Se sei un genitore di un bambino con autismo, questi consigli possono esserti utili.

 

Scopri di più sull’autismo

I genitori devono sforzarsi di comprendere meglio i disturbi dello spettro autistico (ASD) per poter soddisfare al meglio le esigenze dei loro figli. Riconoscere che l’autismo è una condizione gestibile è un primo passo fondamentale. È quindi utile che i genitori cerchino attivamente informazioni affidabili sull’ASD da diverse fonti, come siti web affidabili, libri e forum online.

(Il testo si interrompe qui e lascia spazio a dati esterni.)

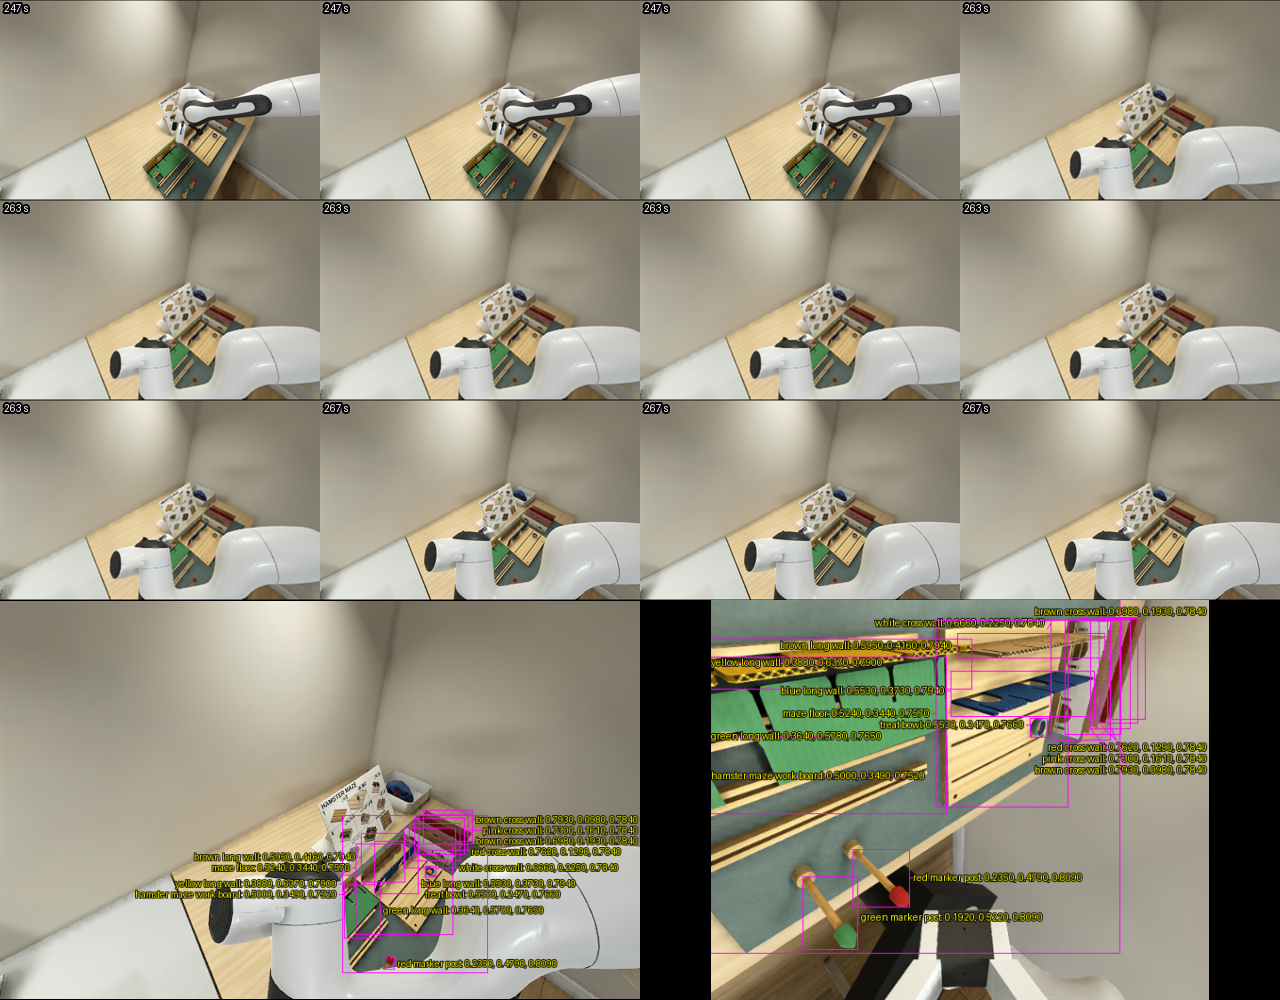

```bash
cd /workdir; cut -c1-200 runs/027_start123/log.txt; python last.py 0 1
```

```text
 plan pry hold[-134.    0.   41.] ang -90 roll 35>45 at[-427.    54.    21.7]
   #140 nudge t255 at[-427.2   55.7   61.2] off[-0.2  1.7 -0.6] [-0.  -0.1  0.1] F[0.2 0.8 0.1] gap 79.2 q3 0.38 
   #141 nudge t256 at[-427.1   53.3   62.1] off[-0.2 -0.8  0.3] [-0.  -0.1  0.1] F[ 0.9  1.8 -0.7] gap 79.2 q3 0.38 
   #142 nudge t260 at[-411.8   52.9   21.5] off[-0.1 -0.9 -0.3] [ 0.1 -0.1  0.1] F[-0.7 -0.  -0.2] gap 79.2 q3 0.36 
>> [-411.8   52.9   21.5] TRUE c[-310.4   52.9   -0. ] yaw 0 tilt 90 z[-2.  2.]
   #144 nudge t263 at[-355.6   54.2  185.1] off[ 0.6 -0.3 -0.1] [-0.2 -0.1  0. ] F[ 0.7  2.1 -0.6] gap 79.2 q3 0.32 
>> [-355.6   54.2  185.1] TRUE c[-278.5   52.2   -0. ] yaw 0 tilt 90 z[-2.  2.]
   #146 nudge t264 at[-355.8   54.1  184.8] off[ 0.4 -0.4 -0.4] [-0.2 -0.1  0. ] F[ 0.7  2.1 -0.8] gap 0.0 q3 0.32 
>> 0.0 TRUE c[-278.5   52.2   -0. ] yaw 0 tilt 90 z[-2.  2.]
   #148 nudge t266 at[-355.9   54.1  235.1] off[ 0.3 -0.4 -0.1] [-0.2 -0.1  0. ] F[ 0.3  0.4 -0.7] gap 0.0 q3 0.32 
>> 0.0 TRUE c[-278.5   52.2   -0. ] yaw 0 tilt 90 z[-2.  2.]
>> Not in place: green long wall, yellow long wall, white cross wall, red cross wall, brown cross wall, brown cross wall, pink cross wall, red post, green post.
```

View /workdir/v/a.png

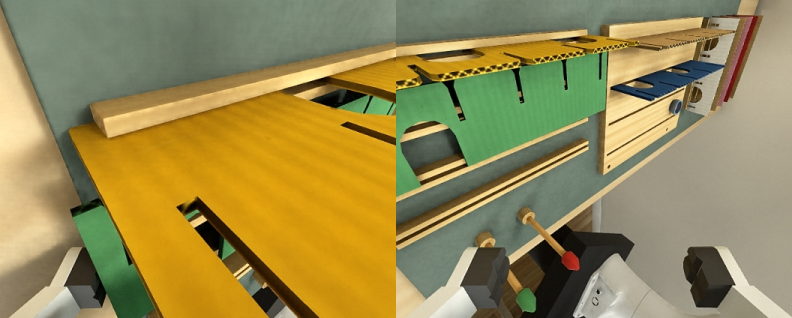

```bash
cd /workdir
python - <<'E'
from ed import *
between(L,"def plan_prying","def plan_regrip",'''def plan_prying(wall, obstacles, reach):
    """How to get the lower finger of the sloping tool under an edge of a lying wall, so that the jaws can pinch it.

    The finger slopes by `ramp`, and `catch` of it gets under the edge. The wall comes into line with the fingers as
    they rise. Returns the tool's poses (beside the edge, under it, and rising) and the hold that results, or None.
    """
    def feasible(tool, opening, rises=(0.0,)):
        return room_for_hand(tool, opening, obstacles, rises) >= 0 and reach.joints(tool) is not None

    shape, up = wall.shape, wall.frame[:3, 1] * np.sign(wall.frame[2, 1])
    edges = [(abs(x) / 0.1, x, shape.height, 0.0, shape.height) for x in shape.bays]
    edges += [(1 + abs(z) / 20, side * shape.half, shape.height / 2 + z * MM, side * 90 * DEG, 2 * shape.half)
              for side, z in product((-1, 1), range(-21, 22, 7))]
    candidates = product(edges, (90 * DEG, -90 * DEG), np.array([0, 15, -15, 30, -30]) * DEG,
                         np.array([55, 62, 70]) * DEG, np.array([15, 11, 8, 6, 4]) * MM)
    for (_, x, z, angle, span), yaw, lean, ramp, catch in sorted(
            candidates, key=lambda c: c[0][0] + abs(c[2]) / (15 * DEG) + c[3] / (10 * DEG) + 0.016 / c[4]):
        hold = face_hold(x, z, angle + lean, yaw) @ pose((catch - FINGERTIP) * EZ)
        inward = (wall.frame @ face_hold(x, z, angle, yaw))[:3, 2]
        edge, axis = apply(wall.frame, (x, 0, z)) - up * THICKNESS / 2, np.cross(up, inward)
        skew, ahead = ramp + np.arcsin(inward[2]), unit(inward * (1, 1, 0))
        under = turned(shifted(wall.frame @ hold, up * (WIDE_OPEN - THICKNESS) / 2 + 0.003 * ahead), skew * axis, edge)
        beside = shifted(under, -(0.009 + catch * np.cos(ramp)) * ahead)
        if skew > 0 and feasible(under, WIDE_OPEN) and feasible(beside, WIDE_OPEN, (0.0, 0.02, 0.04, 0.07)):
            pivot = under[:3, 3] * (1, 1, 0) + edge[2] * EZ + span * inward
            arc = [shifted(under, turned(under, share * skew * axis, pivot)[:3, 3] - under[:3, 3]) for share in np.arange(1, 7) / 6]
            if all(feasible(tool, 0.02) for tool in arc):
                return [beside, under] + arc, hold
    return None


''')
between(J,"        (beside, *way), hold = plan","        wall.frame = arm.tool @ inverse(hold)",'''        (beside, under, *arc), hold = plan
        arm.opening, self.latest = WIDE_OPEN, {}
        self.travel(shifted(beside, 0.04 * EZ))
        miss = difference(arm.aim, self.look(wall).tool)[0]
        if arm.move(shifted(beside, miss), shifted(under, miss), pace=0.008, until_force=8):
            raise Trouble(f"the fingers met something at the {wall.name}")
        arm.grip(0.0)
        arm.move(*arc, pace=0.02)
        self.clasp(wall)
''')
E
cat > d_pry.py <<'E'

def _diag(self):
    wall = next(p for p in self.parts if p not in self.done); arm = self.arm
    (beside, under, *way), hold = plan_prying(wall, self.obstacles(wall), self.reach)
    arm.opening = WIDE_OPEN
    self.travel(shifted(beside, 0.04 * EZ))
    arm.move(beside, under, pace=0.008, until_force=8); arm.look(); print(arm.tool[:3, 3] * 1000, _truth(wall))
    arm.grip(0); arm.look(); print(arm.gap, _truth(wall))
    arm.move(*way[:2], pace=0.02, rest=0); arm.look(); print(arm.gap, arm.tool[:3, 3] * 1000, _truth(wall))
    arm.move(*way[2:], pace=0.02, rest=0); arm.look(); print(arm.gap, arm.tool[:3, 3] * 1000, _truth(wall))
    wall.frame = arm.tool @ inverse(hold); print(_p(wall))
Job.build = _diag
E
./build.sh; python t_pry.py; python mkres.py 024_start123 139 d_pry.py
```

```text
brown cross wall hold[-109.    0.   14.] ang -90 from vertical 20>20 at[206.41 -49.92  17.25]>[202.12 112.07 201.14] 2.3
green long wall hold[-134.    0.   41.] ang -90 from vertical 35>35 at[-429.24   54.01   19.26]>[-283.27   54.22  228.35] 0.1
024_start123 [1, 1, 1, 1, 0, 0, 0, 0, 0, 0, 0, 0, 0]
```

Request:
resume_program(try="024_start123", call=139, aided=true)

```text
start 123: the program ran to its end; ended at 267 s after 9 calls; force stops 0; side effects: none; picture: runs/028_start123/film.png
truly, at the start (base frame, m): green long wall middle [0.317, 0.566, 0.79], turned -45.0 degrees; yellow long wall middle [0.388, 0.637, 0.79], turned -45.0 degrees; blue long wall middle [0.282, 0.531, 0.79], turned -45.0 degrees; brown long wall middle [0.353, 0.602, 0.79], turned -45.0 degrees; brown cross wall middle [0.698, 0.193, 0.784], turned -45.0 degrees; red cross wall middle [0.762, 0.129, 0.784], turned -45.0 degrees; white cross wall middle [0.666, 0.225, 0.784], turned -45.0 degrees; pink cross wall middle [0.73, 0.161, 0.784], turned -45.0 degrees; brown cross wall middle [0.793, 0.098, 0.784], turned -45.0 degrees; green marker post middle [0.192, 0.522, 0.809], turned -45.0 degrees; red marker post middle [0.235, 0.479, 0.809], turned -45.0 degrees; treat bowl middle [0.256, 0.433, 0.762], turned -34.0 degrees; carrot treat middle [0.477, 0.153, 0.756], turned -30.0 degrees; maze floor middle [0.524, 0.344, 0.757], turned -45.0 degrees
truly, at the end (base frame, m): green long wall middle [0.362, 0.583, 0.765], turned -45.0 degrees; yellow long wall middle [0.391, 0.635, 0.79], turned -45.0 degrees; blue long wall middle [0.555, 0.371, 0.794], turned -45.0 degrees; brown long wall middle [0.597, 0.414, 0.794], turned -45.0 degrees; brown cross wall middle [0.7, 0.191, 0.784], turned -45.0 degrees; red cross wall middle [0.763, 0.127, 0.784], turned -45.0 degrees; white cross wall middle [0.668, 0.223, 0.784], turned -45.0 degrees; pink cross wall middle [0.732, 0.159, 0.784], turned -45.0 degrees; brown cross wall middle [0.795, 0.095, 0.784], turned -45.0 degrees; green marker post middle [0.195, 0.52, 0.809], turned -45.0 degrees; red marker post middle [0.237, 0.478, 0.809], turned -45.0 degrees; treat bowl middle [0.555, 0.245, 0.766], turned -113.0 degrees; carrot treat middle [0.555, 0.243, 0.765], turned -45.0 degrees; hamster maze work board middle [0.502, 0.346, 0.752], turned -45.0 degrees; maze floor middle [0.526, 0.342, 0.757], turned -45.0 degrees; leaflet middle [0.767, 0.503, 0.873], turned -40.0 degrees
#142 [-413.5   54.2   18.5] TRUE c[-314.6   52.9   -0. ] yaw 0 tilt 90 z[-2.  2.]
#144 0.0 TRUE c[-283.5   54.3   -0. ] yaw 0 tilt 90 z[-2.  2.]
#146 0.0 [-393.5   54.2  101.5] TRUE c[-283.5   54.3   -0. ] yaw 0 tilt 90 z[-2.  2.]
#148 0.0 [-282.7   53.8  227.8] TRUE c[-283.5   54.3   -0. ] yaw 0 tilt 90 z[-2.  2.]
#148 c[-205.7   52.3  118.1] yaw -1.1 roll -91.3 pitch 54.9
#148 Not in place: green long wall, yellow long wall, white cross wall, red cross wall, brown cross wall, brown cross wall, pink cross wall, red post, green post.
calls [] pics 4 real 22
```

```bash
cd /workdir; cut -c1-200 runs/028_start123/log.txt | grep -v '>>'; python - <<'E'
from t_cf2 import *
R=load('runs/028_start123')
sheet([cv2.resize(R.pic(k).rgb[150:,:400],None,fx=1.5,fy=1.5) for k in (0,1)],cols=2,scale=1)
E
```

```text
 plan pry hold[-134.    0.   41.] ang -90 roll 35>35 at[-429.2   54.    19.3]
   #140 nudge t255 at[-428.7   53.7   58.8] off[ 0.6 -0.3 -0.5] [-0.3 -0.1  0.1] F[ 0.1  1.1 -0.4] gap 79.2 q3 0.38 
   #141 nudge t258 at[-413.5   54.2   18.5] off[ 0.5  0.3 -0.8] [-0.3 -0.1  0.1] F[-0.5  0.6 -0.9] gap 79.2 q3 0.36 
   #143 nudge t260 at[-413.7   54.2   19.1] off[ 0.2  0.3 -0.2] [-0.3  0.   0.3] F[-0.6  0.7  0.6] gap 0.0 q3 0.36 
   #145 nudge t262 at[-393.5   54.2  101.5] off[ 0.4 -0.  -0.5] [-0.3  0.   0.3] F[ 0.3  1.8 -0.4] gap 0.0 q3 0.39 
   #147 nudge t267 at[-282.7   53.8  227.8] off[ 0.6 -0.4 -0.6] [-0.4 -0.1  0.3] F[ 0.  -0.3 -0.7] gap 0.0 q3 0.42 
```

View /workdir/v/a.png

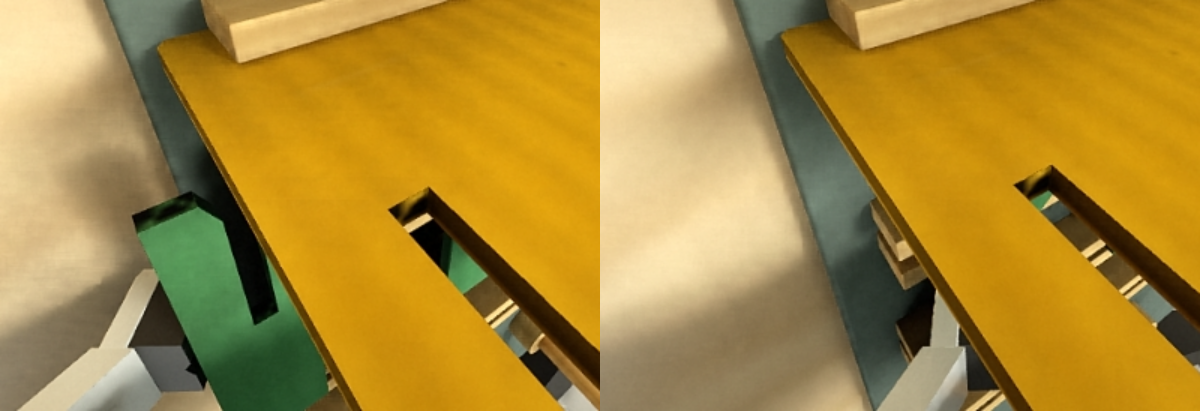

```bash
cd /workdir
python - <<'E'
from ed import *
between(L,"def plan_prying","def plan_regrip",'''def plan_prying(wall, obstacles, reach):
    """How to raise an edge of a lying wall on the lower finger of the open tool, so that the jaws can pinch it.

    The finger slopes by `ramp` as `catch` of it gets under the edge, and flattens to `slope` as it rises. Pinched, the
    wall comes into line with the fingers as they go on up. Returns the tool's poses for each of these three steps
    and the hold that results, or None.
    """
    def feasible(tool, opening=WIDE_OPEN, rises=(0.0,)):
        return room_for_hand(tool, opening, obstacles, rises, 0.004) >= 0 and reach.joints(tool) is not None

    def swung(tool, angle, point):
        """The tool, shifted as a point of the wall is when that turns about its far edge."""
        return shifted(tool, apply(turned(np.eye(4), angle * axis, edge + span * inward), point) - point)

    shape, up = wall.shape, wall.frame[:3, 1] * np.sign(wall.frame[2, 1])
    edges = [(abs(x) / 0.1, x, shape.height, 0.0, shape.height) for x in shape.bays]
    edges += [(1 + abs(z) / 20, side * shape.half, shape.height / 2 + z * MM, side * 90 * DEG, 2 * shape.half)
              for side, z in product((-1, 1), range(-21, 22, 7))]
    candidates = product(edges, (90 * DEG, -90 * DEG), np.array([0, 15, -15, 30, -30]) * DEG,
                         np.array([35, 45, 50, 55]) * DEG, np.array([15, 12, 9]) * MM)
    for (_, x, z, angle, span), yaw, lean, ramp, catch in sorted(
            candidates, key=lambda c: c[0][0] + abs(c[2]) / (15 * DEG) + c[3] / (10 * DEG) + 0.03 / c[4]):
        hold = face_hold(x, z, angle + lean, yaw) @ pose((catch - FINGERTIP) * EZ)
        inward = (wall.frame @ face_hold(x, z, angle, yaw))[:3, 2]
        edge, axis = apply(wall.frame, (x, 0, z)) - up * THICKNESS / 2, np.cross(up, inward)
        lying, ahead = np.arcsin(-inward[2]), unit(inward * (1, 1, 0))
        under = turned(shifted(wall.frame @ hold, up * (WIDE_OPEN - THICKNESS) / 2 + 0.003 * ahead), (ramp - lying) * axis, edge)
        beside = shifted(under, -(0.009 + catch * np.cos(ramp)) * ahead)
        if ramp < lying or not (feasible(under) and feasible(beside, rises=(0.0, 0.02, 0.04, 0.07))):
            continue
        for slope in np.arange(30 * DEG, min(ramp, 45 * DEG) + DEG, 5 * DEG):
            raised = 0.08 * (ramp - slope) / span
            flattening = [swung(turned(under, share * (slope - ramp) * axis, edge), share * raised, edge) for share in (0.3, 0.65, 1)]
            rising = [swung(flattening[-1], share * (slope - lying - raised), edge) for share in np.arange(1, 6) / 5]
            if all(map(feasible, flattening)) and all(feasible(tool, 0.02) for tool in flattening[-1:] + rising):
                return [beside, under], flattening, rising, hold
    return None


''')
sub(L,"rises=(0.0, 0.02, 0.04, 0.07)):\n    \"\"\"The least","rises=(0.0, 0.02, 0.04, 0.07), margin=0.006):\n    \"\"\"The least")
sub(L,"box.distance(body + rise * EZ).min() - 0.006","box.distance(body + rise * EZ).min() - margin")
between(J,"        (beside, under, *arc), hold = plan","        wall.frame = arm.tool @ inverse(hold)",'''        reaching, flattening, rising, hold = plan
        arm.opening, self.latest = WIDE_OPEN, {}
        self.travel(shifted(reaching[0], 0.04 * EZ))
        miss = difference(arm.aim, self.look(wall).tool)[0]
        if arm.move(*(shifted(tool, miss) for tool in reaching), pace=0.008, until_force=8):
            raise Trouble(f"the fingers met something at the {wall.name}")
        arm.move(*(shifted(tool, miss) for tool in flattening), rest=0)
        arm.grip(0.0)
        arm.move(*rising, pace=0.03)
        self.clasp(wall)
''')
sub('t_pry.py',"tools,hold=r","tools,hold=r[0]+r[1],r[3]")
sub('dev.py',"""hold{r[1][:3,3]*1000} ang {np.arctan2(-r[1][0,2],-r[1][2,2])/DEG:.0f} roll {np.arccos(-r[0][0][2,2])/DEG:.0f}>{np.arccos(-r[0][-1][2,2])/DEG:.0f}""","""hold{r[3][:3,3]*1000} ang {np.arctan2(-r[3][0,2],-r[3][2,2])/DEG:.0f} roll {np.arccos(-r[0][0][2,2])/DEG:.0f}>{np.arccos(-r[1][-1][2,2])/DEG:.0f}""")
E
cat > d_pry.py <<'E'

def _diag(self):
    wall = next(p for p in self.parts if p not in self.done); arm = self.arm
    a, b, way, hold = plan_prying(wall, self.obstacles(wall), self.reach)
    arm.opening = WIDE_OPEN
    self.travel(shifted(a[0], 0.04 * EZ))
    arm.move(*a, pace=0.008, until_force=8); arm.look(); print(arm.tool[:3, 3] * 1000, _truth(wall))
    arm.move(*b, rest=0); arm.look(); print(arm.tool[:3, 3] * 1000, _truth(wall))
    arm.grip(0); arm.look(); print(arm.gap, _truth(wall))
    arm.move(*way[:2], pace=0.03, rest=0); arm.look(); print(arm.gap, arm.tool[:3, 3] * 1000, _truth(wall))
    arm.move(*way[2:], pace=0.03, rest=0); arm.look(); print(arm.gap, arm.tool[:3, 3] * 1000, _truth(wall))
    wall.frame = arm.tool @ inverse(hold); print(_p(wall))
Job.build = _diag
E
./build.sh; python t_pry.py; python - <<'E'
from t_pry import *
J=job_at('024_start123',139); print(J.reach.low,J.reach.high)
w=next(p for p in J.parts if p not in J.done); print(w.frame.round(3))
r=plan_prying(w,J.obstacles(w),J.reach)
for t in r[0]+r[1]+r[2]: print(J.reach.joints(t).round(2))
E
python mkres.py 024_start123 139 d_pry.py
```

Il contatto con altri genitori che hanno esperienza diretta delle sfide poste dall’autismo può fornire una visione e un sostegno preziosi. È fondamentale essere informati sui trattamenti e sugli interventi disponibili, in modo da poter decidere con cognizione di causa la linea d’azione migliore per tuo figlio.

Rivolgendoti a professionisti del settore sanitario e a specialisti dell’autismo, potrai avere accesso ai consigli di un esperto in base alle esigenze specifiche di tuo figlio. Informandosi in modo proattivo e cercando supporto da fonti esperte, i genitori possono essere in grado di fornire la migliore assistenza e il miglior supporto possibile al proprio figlio autistico.

Diventa un esperto

È fondamentale capire a fondo cosa scatena il comportamento difficile o dirompente di tuo figlio autistico. Si tratta di esaminare una moltitudine di situazioni e interazioni per capire le sfumature di ciò che può provocare una reazione negativa da parte di tuo figlio. Ad esempio, tieni d’occhio le situazioni in cui potrebbero sentirsi sopraffatti, come le grandi riunioni sociali o gli ambienti rumorosi e affollati. Dovresti anche prestare attenzione ai momenti in cui sembrano ansiosi o frustrati, ad esempio quando si spostano da un’attività all’altra o da un luogo all’altro.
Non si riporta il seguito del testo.